Letter From Ana Moreno: Visiting La Cañada
Reporting from: Macheros, Ejido El Capulin, State of Mexico
Ellen Sharp Introduces Ana Moreno
Two weeks ago, I wrote about Covid 19 reaching our butterfly sanctuary-adjacent community. And then I got too busy to write last week, and I worried that my silence might seem ominous to some. The news from the last two weeks has been good: apart from the casualty I mentioned, neighbors who were sick have recovered and we’ve haven’t heard of any new cases in Macheros.
This week, I’m happy to introduce guest blogger Anayeli “Ana” Moreno. Ana is unusual in our village, whose handful of college graduates all studied elementary school education. Ana was the first to major in tourism instead, assiduously applying herself to learning English as part of her curriculum. In the male-dominated business of butterfly guiding on Cerro Pelón, she became its first female guide, paving the way for other women to start working at our entry.
I interviewed her about her independent streak a few years back, and recently folks at the NRDC ran across that piece and wrote a profile about Ana and the two brothers that she works with the most closely: my husband, ecotourism entrepreneur Joel Moreno, and Butterflies & Their People coordinator Pato Moreno. In what follows, Ana shines all by herself.
Saludos desde Macheros,
Visiting La Cañada
by Ana Moreno
For the last five butterfly seasons, I’ve been working as a guide for JM Butterfly B&B, spending almost every day of each season guiding tourists to the Cerro Pelón colony. However, this year has been different because the sanctuary is closed to the public, leaving many people in my community unemployed, including me. But everything changed when Ellen invited me to work on her Virtual Tours project.

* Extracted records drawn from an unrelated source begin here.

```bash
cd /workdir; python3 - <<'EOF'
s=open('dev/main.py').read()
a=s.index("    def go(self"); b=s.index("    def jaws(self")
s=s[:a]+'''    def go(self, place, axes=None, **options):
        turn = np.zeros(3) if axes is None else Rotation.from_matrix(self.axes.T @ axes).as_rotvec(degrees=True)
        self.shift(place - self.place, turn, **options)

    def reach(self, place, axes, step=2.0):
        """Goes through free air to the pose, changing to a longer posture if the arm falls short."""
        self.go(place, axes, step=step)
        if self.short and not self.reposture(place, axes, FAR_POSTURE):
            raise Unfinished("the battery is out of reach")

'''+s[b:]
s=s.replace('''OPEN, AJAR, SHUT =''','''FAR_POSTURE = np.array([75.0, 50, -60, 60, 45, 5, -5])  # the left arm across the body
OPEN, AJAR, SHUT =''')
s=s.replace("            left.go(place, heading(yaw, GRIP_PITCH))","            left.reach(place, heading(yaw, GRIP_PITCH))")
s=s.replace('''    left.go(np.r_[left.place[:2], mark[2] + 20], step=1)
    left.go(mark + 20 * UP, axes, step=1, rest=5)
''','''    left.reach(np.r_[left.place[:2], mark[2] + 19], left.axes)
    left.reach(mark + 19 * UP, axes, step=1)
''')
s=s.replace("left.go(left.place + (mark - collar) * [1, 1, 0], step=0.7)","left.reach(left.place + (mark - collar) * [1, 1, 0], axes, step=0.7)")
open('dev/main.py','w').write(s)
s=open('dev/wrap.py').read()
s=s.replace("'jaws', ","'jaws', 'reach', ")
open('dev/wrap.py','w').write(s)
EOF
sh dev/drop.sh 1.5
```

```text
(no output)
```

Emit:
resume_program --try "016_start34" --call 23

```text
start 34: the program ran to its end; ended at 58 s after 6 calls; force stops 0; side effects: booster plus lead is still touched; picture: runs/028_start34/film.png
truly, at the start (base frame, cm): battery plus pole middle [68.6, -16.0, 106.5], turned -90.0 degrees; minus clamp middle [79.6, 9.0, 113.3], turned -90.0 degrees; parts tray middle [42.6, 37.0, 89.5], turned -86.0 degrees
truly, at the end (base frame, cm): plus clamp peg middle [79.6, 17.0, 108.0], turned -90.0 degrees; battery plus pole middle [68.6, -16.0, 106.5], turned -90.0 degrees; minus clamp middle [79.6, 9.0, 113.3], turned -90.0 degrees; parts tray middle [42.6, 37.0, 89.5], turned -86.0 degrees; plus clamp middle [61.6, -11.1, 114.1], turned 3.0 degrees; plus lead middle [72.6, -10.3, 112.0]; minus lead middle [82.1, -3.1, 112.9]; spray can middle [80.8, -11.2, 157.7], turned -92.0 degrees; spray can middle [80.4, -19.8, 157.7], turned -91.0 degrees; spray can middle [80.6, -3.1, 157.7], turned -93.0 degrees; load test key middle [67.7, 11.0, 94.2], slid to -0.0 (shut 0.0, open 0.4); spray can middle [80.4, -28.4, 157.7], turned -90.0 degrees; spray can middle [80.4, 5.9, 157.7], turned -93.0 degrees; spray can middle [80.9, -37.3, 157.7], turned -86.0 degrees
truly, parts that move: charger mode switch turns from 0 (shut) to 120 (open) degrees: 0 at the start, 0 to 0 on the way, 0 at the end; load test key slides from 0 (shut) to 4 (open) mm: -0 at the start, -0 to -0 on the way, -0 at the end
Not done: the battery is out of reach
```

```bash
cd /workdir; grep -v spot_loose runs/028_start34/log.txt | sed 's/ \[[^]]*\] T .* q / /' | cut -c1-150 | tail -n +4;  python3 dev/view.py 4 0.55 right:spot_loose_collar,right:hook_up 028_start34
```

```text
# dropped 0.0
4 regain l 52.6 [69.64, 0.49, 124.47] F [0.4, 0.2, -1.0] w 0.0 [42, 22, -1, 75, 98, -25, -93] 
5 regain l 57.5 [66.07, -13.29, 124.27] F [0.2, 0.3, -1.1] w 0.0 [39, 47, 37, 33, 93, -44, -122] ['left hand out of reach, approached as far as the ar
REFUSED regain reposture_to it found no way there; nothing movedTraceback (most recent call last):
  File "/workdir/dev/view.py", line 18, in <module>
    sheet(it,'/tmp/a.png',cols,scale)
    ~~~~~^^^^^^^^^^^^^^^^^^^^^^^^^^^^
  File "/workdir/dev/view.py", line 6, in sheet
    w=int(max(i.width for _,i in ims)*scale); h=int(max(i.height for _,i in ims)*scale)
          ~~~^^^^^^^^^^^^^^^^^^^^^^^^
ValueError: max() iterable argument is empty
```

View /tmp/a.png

At first it was a bit difficult because we did not know how to use the programs to edit videos and we only made videos and sent them to someone else to edit, but little by little we started to learn how to use the program and now we can almost edit the videos by ourselves. We spent so much time working on making the videos and sending out issues to subscribers that we didn’t have much time to go visit the colony above El Llano, which is a two-hour hike from our house.
However, this month we have been going to the mouth of the ravine we call La Cañada almost every day to see if the butterflies are flying down from the colony. To go to La Cañada, we just need about 30 minutes to get there and then it depends on how long we want to stay before we come home to keep working on the next Adopt a Colony.
We started walking to La Cañada in the last days of January, but it was still very cold for the butterflies to be there and at first we only saw about eight butterflies and several hummingbird species. On the last day of January, temperatures rose slightly and we started to see many more butterflies flying down in search of nectar.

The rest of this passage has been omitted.